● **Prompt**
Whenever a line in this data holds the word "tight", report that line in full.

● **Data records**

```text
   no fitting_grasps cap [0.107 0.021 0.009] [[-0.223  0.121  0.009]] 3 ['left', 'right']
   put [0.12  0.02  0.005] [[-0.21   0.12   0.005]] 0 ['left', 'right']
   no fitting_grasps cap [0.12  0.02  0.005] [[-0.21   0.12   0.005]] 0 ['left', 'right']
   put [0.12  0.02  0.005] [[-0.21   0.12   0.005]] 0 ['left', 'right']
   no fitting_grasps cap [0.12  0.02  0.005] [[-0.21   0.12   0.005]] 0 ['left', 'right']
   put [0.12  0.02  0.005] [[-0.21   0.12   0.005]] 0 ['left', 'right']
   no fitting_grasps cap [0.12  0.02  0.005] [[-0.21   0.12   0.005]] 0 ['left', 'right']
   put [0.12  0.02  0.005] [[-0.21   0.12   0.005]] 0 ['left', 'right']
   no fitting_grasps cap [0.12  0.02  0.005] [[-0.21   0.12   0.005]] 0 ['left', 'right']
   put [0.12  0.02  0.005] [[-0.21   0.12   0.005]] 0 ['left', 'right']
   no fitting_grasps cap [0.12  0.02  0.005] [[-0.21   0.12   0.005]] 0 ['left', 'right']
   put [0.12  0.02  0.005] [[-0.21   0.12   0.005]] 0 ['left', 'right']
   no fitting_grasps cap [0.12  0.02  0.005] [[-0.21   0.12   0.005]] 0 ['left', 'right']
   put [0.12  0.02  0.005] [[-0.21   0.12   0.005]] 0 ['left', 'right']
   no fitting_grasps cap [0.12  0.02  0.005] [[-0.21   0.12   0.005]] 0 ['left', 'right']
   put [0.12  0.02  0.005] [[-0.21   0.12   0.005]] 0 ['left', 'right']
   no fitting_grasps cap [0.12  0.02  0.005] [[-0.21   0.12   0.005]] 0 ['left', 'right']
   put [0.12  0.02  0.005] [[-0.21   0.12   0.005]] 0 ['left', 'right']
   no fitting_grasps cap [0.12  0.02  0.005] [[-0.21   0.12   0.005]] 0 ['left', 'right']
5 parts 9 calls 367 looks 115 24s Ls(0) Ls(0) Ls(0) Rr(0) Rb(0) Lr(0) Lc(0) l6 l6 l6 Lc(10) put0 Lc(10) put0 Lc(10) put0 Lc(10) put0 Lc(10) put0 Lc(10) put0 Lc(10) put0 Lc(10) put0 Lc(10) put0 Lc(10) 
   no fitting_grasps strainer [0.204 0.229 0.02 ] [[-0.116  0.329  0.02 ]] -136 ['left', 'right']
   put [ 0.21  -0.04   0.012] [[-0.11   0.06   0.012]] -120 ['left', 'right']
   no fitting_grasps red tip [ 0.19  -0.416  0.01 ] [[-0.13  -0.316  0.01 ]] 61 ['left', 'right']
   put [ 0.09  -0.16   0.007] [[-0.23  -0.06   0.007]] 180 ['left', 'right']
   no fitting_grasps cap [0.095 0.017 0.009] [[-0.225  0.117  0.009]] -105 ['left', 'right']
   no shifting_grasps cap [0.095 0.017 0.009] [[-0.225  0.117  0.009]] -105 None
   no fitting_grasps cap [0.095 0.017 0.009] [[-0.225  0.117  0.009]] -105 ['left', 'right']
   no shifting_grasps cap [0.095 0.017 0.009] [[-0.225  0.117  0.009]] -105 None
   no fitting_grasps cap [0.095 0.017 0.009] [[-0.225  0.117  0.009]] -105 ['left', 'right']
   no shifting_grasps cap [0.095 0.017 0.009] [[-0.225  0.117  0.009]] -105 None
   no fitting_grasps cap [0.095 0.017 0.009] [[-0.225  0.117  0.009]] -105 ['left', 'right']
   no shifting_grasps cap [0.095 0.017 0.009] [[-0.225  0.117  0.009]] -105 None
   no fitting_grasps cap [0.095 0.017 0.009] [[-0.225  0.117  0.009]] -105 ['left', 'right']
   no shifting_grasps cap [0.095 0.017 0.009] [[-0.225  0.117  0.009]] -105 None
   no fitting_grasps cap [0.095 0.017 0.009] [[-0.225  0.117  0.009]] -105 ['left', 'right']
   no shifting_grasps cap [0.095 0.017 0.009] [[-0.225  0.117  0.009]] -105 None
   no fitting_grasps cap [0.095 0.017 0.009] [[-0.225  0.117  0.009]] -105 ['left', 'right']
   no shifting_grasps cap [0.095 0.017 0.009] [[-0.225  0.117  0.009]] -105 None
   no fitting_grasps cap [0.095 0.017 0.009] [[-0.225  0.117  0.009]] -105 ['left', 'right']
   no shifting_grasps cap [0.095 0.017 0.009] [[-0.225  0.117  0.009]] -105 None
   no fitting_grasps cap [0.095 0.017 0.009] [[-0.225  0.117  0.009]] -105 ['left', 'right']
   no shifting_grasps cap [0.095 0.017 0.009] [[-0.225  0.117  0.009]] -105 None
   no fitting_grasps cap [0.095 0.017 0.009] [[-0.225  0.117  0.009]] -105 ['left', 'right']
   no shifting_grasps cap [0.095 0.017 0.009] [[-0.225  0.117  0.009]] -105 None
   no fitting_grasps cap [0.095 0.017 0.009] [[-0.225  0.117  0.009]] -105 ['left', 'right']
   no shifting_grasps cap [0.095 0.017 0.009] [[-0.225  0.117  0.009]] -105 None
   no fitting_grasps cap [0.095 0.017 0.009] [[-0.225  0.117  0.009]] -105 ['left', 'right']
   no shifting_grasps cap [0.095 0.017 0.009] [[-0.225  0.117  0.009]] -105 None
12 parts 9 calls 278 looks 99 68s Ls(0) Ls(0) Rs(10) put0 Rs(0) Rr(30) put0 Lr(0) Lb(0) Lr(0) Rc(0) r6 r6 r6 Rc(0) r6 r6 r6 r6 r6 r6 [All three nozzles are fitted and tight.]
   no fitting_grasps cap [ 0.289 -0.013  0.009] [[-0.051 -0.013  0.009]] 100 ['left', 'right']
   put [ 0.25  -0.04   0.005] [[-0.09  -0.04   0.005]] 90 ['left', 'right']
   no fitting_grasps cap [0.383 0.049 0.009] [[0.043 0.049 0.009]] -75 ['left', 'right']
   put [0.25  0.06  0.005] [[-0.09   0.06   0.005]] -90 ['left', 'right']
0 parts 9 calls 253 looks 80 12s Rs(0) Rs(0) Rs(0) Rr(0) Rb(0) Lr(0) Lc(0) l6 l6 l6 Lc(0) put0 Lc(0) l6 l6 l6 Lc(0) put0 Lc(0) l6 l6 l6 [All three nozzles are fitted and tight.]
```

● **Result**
12 parts 9 calls 278 looks 99 68s Ls(0) Ls(0) Rs(10) put0 Rs(0) Rr(30) put0 Lr(0) Lb(0) Lr(0) Rc(0) r6 r6 r6 Rc(0) r6 r6 r6 r6 r6 r6 [All three nozzles are fitted and tight.]
0 parts 9 calls 253 looks 80 12s Rs(0) Rs(0) Rs(0) Rr(0) Rb(0) Lr(0) Lc(0) l6 l6 l6 Lc(0) put0 Lc(0) l6 l6 l6 Lc(0) put0 Lc(0) l6 l6 l6 [All three nozzles are fitted and tight.]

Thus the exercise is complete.